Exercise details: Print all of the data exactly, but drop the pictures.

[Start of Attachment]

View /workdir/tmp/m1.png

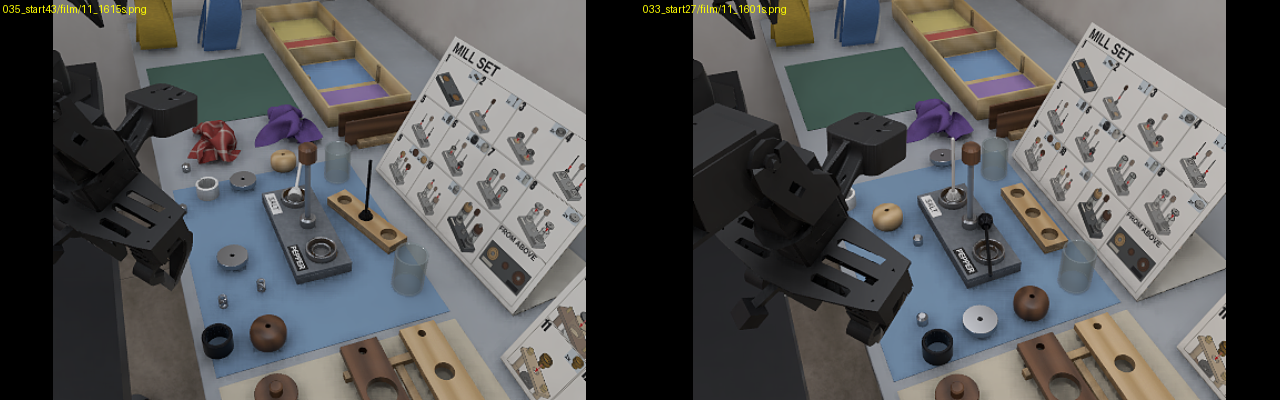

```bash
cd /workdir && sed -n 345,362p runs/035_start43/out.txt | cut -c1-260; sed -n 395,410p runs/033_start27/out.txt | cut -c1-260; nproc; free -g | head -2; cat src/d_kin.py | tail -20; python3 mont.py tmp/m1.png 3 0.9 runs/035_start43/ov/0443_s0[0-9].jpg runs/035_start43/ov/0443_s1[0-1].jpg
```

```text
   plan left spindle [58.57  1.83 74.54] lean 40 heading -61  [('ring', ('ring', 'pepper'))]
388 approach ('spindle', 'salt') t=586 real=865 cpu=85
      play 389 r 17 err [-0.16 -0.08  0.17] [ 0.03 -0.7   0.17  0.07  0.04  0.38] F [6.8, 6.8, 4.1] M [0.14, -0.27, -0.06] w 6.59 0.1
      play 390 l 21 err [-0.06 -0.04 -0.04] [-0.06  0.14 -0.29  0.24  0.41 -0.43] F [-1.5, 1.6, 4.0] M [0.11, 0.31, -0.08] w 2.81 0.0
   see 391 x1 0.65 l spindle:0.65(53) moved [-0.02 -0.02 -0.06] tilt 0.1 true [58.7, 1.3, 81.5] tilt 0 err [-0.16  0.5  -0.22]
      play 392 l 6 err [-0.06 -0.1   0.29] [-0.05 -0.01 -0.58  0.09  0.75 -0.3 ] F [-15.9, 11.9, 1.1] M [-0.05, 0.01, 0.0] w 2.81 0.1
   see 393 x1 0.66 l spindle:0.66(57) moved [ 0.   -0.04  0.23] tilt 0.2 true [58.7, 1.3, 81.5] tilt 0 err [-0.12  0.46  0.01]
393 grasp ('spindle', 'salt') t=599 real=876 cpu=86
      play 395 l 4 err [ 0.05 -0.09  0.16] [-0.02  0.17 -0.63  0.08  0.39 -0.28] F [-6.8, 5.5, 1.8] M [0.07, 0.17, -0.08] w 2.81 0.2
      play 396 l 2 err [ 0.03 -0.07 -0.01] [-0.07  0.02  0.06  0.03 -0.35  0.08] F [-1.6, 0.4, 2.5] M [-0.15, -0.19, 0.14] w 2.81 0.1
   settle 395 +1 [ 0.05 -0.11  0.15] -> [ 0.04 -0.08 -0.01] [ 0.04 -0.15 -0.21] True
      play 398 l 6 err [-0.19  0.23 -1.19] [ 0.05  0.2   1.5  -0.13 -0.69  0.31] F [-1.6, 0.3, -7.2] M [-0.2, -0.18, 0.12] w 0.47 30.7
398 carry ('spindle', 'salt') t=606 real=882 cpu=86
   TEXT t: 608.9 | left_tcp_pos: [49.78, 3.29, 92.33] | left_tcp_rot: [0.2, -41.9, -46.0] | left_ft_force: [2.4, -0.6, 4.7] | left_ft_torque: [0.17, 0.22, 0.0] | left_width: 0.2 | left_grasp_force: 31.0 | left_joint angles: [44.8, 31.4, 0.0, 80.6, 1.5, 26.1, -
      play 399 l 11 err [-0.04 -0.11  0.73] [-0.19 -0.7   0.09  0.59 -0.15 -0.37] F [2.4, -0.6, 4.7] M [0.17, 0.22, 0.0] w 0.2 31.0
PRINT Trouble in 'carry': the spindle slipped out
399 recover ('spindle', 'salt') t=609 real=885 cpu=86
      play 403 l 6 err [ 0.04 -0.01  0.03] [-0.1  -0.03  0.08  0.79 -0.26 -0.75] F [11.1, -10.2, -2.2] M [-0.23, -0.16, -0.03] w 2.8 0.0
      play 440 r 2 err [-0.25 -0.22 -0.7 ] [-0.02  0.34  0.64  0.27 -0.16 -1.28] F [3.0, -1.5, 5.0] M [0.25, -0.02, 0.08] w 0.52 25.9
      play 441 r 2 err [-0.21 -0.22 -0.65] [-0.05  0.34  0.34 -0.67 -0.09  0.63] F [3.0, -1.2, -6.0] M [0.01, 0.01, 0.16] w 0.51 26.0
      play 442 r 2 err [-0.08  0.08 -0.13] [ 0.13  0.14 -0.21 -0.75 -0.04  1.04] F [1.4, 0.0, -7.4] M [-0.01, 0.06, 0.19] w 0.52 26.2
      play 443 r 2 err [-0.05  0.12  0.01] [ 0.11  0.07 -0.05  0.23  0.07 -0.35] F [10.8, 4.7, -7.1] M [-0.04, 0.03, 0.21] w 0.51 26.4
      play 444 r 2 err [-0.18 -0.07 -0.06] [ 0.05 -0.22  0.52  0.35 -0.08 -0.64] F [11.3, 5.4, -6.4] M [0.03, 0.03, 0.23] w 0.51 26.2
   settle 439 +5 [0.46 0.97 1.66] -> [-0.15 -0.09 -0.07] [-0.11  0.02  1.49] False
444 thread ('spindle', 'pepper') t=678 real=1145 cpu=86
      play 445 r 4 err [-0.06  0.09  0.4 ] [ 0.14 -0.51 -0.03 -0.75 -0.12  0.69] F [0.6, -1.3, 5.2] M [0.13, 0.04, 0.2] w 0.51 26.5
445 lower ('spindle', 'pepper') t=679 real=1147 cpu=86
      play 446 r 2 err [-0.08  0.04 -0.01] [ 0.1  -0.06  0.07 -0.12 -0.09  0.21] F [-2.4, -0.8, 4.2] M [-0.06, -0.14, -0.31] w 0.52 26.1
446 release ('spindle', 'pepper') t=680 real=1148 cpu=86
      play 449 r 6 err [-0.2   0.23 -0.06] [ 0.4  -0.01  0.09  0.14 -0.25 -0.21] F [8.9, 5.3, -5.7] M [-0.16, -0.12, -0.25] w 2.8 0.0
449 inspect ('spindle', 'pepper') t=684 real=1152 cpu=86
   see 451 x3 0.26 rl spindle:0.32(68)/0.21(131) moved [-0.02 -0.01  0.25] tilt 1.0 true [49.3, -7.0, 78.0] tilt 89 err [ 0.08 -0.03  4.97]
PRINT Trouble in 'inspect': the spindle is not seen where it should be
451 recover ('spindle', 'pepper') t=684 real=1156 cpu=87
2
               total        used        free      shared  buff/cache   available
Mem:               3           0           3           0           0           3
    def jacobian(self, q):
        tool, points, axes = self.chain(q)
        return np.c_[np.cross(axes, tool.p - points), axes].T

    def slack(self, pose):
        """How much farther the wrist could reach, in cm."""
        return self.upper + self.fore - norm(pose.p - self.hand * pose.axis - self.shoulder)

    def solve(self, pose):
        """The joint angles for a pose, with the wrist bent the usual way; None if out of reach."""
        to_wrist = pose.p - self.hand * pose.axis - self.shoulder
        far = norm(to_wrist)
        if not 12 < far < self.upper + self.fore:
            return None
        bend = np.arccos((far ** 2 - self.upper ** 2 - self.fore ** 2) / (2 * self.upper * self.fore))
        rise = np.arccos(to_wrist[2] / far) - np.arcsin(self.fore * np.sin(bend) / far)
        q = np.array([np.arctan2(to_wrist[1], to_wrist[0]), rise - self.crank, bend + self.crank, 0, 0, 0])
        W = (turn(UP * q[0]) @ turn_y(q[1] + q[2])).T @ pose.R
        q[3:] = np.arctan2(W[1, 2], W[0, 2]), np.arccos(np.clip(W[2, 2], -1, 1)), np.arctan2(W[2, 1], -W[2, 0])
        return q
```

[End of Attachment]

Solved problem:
View /workdir/tmp/m1.png


```bash
cd /workdir && sed -n 345,362p runs/035_start43/out.txt | cut -c1-260; sed -n 395,410p runs/033_start27/out.txt | cut -c1-260; nproc; free -g | head -2; cat src/d_kin.py | tail -20; python3 mont.py tmp/m1.png 3 0.9 runs/035_start43/ov/0443_s0[0-9].jpg runs/035_start43/ov/0443_s1[0-1].jpg
```

```text
   plan left spindle [58.57  1.83 74.54] lean 40 heading -61  [('ring', ('ring', 'pepper'))]
388 approach ('spindle', 'salt') t=586 real=865 cpu=85
      play 389 r 17 err [-0.16 -0.08  0.17] [ 0.03 -0.7   0.17  0.07  0.04  0.38] F [6.8, 6.8, 4.1] M [0.14, -0.27, -0.06] w 6.59 0.1
      play 390 l 21 err [-0.06 -0.04 -0.04] [-0.06  0.14 -0.29  0.24  0.41 -0.43] F [-1.5, 1.6, 4.0] M [0.11, 0.31, -0.08] w 2.81 0.0
   see 391 x1 0.65 l spindle:0.65(53) moved [-0.02 -0.02 -0.06] tilt 0.1 true [58.7, 1.3, 81.5] tilt 0 err [-0.16  0.5  -0.22]
      play 392 l 6 err [-0.06 -0.1   0.29] [-0.05 -0.01 -0.58  0.09  0.75 -0.3 ] F [-15.9, 11.9, 1.1] M [-0.05, 0.01, 0.0] w 2.81 0.1
   see 393 x1 0.66 l spindle:0.66(57) moved [ 0.   -0.04  0.23] tilt 0.2 true [58.7, 1.3, 81.5] tilt 0 err [-0.12  0.46  0.01]
393 grasp ('spindle', 'salt') t=599 real=876 cpu=86
      play 395 l 4 err [ 0.05 -0.09  0.16] [-0.02  0.17 -0.63  0.08  0.39 -0.28] F [-6.8, 5.5, 1.8] M [0.07, 0.17, -0.08] w 2.81 0.2
      play 396 l 2 err [ 0.03 -0.07 -0.01] [-0.07  0.02  0.06  0.03 -0.35  0.08] F [-1.6, 0.4, 2.5] M [-0.15, -0.19, 0.14] w 2.81 0.1
   settle 395 +1 [ 0.05 -0.11  0.15] -> [ 0.04 -0.08 -0.01] [ 0.04 -0.15 -0.21] True
      play 398 l 6 err [-0.19  0.23 -1.19] [ 0.05  0.2   1.5  -0.13 -0.69  0.31] F [-1.6, 0.3, -7.2] M [-0.2, -0.18, 0.12] w 0.47 30.7
398 carry ('spindle', 'salt') t=606 real=882 cpu=86
   TEXT t: 608.9 | left_tcp_pos: [49.78, 3.29, 92.33] | left_tcp_rot: [0.2, -41.9, -46.0] | left_ft_force: [2.4, -0.6, 4.7] | left_ft_torque: [0.17, 0.22, 0.0] | left_width: 0.2 | left_grasp_force: 31.0 | left_joint angles: [44.8, 31.4, 0.0, 80.6, 1.5, 26.1, -
      play 399 l 11 err [-0.04 -0.11  0.73] [-0.19 -0.7   0.09  0.59 -0.15 -0.37] F [2.4, -0.6, 4.7] M [0.17, 0.22, 0.0] w 0.2 31.0
PRINT Trouble in 'carry': the spindle slipped out
399 recover ('spindle', 'salt') t=609 real=885 cpu=86
      play 403 l 6 err [ 0.04 -0.01  0.03] [-0.1  -0.03  0.08  0.79 -0.26 -0.75] F [11.1, -10.2, -2.2] M [-0.23, -0.16, -0.03] w 2.8 0.0
      play 440 r 2 err [-0.25 -0.22 -0.7 ] [-0.02  0.34  0.64  0.27 -0.16 -1.28] F [3.0, -1.5, 5.0] M [0.25, -0.02, 0.08] w 0.52 25.9
      play 441 r 2 err [-0.21 -0.22 -0.65] [-0.05  0.34  0.34 -0.67 -0.09  0.63] F [3.0, -1.2, -6.0] M [0.01, 0.01, 0.16] w 0.51 26.0
      play 442 r 2 err [-0.08  0.08 -0.13] [ 0.13  0.14 -0.21 -0.75 -0.04  1.04] F [1.4, 0.0, -7.4] M [-0.01, 0.06, 0.19] w 0.52 26.2
      play 443 r 2 err [-0.05  0.12  0.01] [ 0.11  0.07 -0.05  0.23  0.07 -0.35] F [10.8, 4.7, -7.1] M [-0.04, 0.03, 0.21] w 0.51 26.4
      play 444 r 2 err [-0.18 -0.07 -0.06] [ 0.05 -0.22  0.52  0.35 -0.08 -0.64] F [11.3, 5.4, -6.4] M [0.03, 0.03, 0.23] w 0.51 26.2
   settle 439 +5 [0.46 0.97 1.66] -> [-0.15 -0.09 -0.07] [-0.11  0.02  1.49] False
444 thread ('spindle', 'pepper') t=678 real=1145 cpu=86
      play 445 r 4 err [-0.06  0.09  0.4 ] [ 0.14 -0.51 -0.03 -0.75 -0.12  0.69] F [0.6, -1.3, 5.2] M [0.13, 0.04, 0.2] w 0.51 26.5
445 lower ('spindle', 'pepper') t=679 real=1147 cpu=86
      play 446 r 2 err [-0.08  0.04 -0.01] [ 0.1  -0.06  0.07 -0.12 -0.09  0.21] F [-2.4, -0.8, 4.2] M [-0.06, -0.14, -0.31] w 0.52 26.1
446 release ('spindle', 'pepper') t=680 real=1148 cpu=86
      play 449 r 6 err [-0.2   0.23 -0.06] [ 0.4  -0.01  0.09  0.14 -0.25 -0.21] F [8.9, 5.3, -5.7] M [-0.16, -0.12, -0.25] w 2.8 0.0
449 inspect ('spindle', 'pepper') t=684 real=1152 cpu=86
   see 451 x3 0.26 rl spindle:0.32(68)/0.21(131) moved [-0.02 -0.01  0.25] tilt 1.0 true [49.3, -7.0, 78.0] tilt 89 err [ 0.08 -0.03  4.97]
PRINT Trouble in 'inspect': the spindle is not seen where it should be
451 recover ('spindle', 'pepper') t=684 real=1156 cpu=87
2
               total        used        free      shared  buff/cache   available
Mem:               3           0           3           0           0           3
    def jacobian(self, q):
        tool, points, axes = self.chain(q)
        return np.c_[np.cross(axes, tool.p - points), axes].T

    def slack(self, pose):
        """How much farther the wrist could reach, in cm."""
        return self.upper + self.fore - norm(pose.p - self.hand * pose.axis - self.shoulder)

    def solve(self, pose):
        """The joint angles for a pose, with the wrist bent the usual way; None if out of reach."""
        to_wrist = pose.p - self.hand * pose.axis - self.shoulder
        far = norm(to_wrist)
        if not 12 < far < self.upper + self.fore:
            return None
        bend = np.arccos((far ** 2 - self.upper ** 2 - self.fore ** 2) / (2 * self.upper * self.fore))
        rise = np.arccos(to_wrist[2] / far) - np.arcsin(self.fore * np.sin(bend) / far)
        q = np.array([np.arctan2(to_wrist[1], to_wrist[0]), rise - self.crank, bend + self.crank, 0, 0, 0])
        W = (turn(UP * q[0]) @ turn_y(q[1] + q[2])).T @ pose.R
        q[3:] = np.arctan2(W[1, 2], W[0, 2]), np.arccos(np.clip(W[2, 2], -1, 1)), np.arctan2(W[2, 1], -W[2, 0])
        return q
```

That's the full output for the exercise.